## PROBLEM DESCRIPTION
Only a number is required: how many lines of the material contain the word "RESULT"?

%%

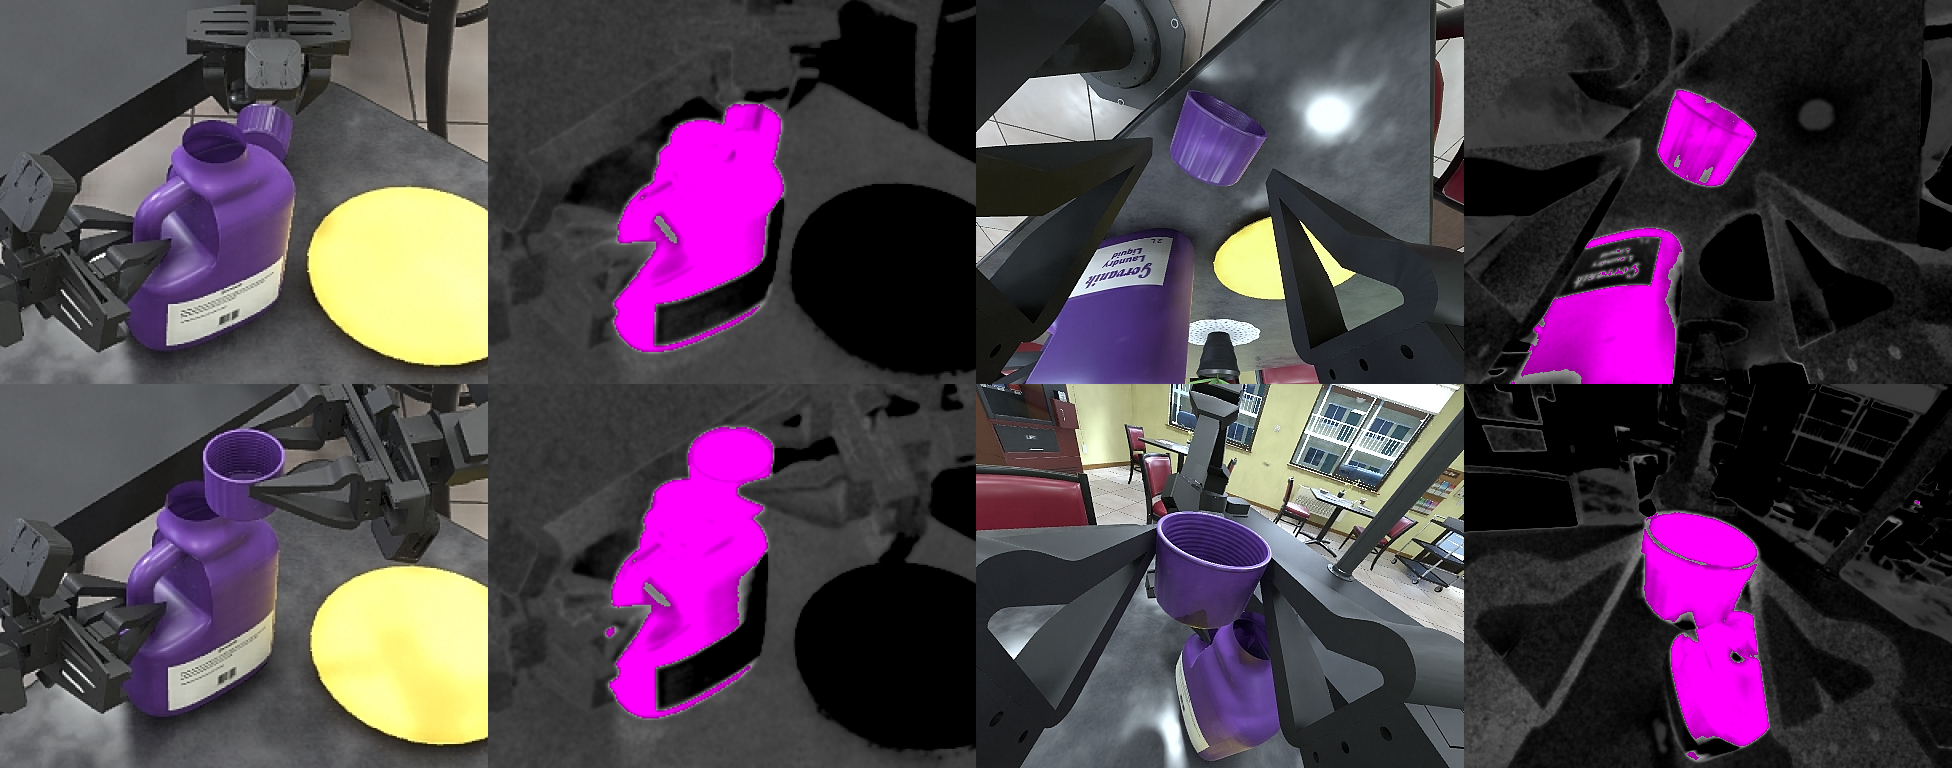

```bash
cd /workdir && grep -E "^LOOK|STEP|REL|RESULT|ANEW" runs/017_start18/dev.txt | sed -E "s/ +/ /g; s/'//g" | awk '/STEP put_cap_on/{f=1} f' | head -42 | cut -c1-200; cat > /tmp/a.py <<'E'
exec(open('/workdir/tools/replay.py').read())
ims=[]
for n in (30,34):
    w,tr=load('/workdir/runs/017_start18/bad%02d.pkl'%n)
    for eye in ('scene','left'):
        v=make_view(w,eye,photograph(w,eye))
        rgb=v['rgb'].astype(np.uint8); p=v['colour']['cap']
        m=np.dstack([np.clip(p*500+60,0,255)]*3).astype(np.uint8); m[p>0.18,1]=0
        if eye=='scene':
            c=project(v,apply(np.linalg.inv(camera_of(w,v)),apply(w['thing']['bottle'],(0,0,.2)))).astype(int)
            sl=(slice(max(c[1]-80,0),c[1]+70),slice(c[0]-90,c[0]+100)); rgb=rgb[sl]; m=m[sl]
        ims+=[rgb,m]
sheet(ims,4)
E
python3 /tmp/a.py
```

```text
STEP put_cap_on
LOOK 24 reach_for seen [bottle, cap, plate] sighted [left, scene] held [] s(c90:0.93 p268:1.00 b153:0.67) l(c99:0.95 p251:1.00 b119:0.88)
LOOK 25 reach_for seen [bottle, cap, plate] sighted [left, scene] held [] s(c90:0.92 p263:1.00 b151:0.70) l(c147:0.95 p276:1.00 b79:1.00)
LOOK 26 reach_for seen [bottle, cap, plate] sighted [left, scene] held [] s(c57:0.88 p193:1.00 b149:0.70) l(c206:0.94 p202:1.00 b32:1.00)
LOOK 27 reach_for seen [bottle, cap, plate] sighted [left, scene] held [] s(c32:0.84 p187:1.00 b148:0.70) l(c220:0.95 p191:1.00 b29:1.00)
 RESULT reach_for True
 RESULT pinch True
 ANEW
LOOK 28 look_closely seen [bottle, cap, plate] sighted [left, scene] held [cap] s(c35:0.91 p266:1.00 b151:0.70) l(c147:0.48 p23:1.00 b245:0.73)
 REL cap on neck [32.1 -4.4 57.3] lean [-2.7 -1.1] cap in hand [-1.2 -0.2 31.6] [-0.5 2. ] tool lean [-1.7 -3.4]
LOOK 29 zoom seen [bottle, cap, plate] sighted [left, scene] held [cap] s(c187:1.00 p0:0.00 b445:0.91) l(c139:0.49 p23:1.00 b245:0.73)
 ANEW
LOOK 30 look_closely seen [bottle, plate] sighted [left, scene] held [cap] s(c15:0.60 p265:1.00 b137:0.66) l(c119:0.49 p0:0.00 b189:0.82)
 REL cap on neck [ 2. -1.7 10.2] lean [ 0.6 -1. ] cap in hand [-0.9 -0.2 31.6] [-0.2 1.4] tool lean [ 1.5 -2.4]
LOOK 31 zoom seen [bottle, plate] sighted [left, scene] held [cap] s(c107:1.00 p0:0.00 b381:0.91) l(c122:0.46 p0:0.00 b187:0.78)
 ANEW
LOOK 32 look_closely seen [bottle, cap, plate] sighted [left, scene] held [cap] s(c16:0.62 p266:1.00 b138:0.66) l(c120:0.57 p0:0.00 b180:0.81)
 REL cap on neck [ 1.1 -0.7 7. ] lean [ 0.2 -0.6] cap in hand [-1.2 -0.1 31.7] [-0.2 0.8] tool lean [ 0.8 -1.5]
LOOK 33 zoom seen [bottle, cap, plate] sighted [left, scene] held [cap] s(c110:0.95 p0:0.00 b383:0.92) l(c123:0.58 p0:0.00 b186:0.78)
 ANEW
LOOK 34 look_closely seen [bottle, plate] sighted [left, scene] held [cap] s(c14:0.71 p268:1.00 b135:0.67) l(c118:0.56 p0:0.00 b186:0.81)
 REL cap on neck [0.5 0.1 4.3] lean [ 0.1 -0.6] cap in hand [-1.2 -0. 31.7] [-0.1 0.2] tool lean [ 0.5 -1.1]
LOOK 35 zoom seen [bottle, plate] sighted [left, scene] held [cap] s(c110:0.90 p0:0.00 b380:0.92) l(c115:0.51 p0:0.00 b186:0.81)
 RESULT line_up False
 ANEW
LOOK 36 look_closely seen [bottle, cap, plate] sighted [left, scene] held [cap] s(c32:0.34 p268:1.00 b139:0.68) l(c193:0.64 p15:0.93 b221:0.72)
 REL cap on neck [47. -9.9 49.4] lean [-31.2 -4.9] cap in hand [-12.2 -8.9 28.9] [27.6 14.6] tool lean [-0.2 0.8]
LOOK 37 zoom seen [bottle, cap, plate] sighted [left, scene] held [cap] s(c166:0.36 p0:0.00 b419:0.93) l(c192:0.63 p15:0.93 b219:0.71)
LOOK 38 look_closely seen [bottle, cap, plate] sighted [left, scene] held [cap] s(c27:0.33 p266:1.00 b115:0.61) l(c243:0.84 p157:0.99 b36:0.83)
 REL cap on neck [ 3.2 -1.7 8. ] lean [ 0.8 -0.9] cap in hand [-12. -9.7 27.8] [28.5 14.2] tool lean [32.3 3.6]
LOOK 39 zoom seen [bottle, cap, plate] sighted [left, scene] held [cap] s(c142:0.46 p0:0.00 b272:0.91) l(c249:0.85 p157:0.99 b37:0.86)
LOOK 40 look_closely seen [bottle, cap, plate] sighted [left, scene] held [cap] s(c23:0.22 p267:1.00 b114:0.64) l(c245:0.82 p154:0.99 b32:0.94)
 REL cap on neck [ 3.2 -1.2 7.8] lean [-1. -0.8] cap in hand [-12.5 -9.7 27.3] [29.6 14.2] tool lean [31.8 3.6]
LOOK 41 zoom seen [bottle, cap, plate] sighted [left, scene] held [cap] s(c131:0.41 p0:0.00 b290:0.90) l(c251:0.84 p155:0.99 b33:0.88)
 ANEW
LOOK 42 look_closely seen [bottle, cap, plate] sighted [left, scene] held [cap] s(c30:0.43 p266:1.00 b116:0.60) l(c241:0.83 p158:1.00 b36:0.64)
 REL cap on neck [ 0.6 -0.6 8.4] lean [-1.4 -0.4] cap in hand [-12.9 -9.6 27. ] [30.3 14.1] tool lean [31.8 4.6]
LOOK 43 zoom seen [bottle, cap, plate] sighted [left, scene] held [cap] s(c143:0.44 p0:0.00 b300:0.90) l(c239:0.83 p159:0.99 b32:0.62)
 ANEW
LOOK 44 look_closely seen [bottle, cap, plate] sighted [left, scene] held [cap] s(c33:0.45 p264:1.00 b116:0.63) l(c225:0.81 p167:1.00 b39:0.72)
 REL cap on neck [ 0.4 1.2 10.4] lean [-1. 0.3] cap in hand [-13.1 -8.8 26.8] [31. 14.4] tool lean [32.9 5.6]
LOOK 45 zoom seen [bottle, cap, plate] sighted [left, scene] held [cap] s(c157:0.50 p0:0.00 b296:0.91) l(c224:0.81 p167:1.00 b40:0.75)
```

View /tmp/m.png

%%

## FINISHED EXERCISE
4